Fred Shuttlesworth and Barack Obama
Fred Shuttlesworth, front, attended a commemoration of the 1965 Selma-Montgomery Voting Rights March in Selma, Ala., on March 4, 2007. He was joined by Barack Obama. Reuters

Fred Shuttlesworth, a prominent civil rights leader who worked alongside Dr. Martin Luther King Jr. and Ralph Abernathy, died in Birmingham, Ala., on Wednesday. He was 89.

Daddy lived an incredible life and now he's at peace, Patricia Shuttlesworth Massengill, Shuttlesworth's eldest daughter, told USA Today.

Shuttlesworth, a minister, began his involvement in the civil rights movement in earnest in 1956, when Alabama banned the National Association for the Advancement of Colored People from working within the state. In response, Shuttlesworth and another activist, Ed Gardner, founded the Alabama Christian Movement for Human Rights to continue the NAACP's efforts in Alabama.

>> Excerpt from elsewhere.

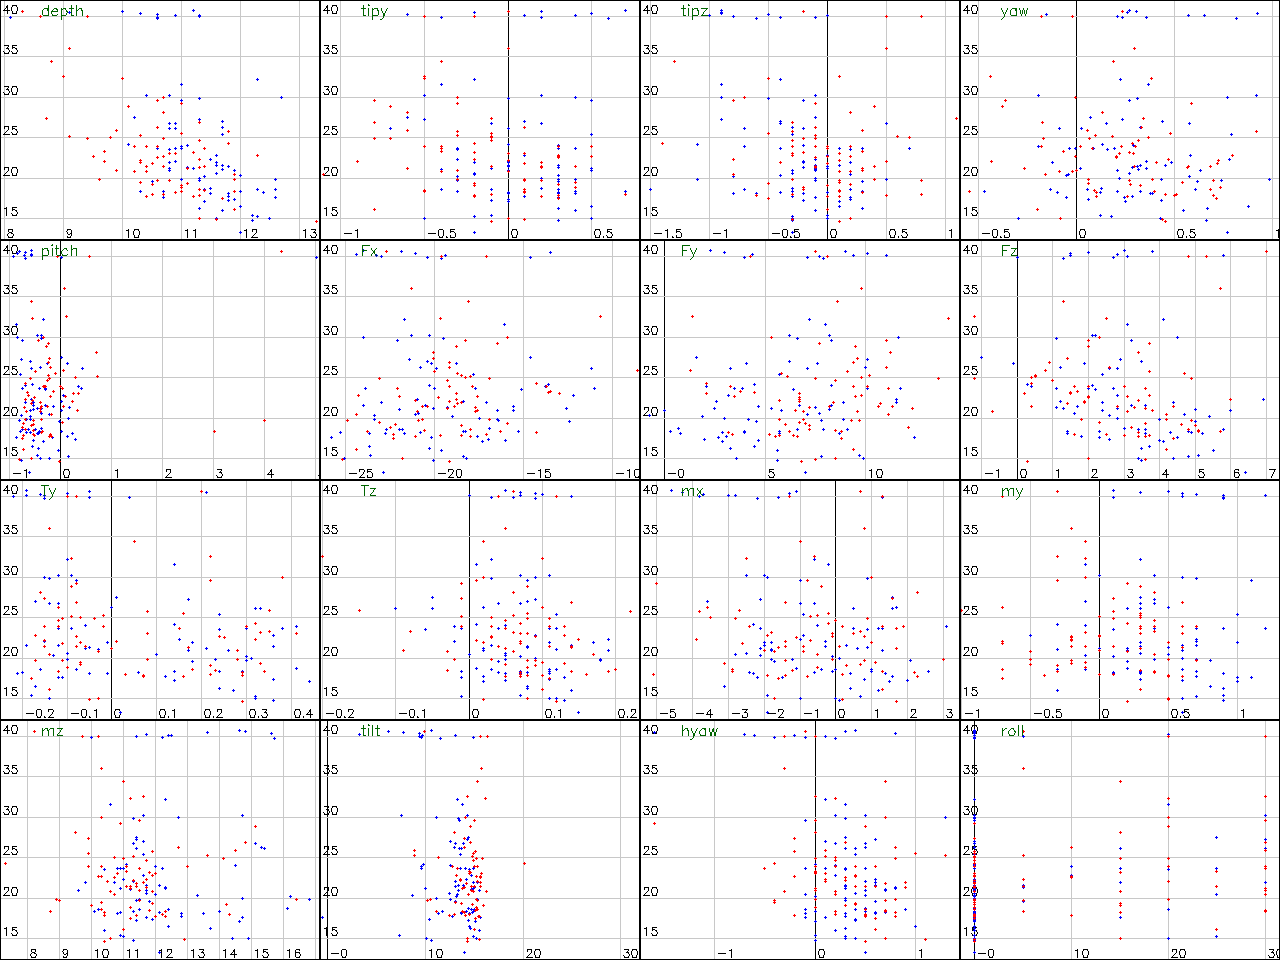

In 1957, he was one of the co-founders of the Southern Christian Leadership Conference, which was to play a huge role in some of the biggest efforts of the movement, including the 1963 Birmingham campaign. He participated in the lunch counter sit-ins of 1960 and the Freedom Rides of 1961.

After the civil rights movement, he continued to help the disadvantaged, including through a foundation to help poor people buy homes. In 1966, he became pastor of the Greater New Light Baptist Church in Cincinnati, where he remained until 2006, when he left to have surgery for a brain tumor.

Shuttlesworth Was on Civil Rights Movement's Front Lines

Shuttlesworth endured a tremendous amount for the cause of civil rights. He survived a bombing in 1956, when 16 sticks of dynamite exploded outside his bedroom, and he led a rally the very next day. He survived an assault in 1957, when a mob attacked him for trying to enroll his children in a segregated school. He survived chest injuries in 1963 when the Birmingham police tried to beat back protesters with fire hoses.

After the dynamite attack, a police officer and Ku Klux Klan member warned Shuttlesworth, If I were you, I'd get out of this town as quick as I could. Shuttlesworth's response was simply, I wasn't saved to run.

He was prepared to give his life for the cause. In an interview a few years ago, he said he had not expected to live past age 40.

Dr. Martin Luther King Jr. -- who called Shuttlesworth one of the nation's most courageous freedom fighters in his 1963 book, Why We Can't Wait -- made the same prediction about himself, and it tragically came true. But Shuttlesworth lived more than two times as long: long enough to see so much of what he fought for achieved.

They were trying to blow me into heaven, but God wanted me on Earth, he said.